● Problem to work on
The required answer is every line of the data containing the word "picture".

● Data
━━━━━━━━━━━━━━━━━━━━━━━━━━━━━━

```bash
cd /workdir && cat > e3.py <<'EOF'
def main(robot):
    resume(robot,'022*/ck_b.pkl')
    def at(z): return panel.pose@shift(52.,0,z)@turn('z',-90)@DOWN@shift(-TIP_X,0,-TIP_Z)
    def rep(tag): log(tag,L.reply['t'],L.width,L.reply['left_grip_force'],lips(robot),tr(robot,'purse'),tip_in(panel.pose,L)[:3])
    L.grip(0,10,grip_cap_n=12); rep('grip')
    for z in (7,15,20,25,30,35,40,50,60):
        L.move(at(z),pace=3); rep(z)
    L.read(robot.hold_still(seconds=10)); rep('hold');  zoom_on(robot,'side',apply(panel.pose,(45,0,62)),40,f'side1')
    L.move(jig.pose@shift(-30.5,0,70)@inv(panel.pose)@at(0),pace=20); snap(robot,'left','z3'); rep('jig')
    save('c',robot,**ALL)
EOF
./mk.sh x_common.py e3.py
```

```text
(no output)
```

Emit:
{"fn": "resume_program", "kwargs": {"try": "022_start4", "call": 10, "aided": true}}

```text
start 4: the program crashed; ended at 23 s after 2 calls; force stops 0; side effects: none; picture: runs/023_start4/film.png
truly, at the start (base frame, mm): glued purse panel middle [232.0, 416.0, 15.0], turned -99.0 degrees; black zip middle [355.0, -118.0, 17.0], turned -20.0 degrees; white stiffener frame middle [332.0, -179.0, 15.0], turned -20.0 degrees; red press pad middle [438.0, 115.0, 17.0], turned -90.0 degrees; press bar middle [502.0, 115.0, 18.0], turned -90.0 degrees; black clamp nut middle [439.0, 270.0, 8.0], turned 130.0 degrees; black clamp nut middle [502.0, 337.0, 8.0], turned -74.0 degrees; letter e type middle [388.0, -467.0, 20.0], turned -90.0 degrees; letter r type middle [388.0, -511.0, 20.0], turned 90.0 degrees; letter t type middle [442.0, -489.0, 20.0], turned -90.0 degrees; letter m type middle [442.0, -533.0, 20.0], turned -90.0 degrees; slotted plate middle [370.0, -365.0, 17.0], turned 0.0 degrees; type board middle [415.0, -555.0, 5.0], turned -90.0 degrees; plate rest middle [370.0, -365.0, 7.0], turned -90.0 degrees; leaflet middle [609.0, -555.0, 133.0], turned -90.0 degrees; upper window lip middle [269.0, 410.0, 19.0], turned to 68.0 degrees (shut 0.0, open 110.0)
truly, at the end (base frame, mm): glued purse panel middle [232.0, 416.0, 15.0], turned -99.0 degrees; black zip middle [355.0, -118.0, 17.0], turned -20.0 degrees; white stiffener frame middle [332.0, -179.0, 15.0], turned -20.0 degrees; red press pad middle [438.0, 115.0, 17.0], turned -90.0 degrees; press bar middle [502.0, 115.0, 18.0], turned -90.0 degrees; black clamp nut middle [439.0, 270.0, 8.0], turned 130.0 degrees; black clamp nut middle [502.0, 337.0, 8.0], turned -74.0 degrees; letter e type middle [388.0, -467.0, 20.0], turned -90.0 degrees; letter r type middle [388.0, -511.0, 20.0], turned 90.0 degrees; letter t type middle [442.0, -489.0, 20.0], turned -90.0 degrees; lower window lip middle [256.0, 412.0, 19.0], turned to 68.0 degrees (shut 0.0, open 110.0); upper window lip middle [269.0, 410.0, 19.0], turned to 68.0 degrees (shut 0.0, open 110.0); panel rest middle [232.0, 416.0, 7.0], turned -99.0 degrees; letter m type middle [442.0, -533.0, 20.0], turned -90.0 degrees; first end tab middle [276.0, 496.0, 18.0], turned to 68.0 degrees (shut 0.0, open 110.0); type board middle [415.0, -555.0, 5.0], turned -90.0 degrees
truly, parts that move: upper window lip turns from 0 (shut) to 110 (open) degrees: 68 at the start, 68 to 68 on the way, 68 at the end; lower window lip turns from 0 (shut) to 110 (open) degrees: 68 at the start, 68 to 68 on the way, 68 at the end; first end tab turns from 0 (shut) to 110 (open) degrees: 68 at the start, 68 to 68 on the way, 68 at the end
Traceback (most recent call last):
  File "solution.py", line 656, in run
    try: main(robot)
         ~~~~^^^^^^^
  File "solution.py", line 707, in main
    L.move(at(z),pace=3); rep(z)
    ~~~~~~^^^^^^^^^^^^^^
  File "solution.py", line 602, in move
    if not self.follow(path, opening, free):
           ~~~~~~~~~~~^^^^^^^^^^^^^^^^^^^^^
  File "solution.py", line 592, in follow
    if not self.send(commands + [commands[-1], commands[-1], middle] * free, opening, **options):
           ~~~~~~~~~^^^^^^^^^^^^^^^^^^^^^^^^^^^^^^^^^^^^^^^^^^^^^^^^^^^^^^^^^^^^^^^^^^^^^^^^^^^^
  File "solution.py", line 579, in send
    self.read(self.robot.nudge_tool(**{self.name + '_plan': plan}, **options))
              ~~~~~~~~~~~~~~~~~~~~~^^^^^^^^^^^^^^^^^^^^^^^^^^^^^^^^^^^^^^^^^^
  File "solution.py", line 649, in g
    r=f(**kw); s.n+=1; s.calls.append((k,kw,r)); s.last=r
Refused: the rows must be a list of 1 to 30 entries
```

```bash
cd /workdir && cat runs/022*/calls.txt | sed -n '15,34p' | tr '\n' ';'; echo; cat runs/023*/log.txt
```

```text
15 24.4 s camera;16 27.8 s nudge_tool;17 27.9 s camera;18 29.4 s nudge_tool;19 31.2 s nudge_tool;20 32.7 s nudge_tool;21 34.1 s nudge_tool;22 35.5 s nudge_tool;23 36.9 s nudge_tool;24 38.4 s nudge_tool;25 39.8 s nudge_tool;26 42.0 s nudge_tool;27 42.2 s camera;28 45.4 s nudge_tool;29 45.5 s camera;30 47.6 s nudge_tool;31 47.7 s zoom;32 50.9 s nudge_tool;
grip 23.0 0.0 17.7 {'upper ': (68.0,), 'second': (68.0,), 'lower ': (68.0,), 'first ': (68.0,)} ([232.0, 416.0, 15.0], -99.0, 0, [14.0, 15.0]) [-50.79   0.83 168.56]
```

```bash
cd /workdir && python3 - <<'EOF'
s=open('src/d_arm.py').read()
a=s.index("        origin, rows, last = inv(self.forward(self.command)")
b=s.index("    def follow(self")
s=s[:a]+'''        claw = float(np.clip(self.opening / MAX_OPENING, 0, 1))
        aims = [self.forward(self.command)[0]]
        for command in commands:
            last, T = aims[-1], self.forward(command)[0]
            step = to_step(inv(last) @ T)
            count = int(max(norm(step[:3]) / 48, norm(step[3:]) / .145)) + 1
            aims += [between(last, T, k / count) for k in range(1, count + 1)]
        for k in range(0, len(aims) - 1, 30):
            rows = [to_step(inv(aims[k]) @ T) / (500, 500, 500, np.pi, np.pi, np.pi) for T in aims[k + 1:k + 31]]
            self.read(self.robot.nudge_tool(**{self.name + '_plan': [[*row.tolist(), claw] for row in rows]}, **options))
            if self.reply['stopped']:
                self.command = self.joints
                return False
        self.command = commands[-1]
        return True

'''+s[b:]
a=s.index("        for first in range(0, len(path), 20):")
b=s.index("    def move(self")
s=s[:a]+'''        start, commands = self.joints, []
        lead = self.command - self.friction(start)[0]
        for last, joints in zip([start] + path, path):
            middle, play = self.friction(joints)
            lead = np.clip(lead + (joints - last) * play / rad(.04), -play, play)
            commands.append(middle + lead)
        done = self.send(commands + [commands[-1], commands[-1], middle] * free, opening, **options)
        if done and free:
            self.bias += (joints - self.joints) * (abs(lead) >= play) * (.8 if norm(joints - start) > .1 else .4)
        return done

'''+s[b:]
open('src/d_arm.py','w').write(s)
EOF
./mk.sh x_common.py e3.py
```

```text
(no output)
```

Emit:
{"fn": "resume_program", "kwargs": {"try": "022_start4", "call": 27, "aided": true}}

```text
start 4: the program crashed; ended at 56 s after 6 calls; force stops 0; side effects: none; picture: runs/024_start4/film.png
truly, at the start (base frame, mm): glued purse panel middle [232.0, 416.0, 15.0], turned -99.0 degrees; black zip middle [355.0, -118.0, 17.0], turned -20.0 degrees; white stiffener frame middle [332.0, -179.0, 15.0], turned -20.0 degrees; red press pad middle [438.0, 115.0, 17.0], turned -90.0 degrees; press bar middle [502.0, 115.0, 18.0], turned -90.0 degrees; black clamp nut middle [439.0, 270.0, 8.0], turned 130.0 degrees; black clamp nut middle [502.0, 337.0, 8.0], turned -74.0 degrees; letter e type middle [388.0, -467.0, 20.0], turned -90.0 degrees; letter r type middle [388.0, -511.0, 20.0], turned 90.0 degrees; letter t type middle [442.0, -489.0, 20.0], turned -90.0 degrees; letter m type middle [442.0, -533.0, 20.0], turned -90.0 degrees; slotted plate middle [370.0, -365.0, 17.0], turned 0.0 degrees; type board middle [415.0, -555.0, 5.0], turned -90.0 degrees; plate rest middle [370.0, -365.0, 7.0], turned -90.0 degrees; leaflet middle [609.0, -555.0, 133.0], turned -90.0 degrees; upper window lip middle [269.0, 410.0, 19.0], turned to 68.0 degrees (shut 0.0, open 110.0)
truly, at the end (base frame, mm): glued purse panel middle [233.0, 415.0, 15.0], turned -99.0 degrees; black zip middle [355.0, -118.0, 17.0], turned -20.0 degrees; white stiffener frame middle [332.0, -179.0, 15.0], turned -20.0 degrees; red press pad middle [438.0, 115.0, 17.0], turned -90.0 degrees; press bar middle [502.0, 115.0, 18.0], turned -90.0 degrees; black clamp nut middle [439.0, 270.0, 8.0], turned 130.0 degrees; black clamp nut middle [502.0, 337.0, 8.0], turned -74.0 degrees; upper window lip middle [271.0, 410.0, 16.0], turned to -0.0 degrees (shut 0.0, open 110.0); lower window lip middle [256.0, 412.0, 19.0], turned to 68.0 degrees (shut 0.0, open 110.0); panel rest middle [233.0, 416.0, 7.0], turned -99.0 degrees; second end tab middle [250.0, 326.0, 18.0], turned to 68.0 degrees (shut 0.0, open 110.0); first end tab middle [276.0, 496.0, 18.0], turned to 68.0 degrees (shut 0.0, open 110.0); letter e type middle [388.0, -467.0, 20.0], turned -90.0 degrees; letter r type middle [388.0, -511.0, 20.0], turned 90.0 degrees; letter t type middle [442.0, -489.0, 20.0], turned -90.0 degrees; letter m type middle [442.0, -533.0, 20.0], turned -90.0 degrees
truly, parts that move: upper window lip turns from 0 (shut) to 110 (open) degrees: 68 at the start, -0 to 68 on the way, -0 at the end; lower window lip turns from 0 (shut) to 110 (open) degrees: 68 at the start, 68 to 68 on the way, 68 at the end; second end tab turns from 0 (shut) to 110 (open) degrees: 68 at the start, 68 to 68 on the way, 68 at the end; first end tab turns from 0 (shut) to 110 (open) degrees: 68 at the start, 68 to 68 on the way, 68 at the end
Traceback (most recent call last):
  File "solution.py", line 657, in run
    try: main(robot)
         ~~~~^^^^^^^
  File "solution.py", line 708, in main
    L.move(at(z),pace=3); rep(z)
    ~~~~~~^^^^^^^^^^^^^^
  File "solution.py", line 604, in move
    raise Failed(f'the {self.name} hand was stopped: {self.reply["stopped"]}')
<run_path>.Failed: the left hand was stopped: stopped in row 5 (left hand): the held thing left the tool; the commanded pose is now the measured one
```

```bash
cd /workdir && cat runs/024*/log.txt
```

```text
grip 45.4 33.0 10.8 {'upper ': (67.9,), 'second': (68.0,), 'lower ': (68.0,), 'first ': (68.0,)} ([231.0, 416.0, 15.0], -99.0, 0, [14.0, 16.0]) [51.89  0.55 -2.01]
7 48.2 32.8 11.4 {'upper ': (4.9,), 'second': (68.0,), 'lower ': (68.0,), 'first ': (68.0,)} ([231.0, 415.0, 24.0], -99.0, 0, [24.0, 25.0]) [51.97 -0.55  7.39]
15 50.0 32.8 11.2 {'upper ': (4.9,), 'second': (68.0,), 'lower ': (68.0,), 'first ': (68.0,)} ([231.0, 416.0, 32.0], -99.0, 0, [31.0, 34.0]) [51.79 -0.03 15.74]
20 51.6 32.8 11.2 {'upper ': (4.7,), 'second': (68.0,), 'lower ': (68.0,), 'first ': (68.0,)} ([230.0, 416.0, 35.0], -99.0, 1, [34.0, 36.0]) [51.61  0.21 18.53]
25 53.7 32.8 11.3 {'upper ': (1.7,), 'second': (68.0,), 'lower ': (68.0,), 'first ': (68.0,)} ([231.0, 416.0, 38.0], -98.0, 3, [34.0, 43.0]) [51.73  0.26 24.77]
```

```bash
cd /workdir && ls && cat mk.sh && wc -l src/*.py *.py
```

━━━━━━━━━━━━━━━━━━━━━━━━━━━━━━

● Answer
start 4: the program crashed; ended at 23 s after 2 calls; force stops 0; side effects: none; picture: runs/023_start4/film.png
start 4: the program crashed; ended at 56 s after 6 calls; force stops 0; side effects: none; picture: runs/024_start4/film.png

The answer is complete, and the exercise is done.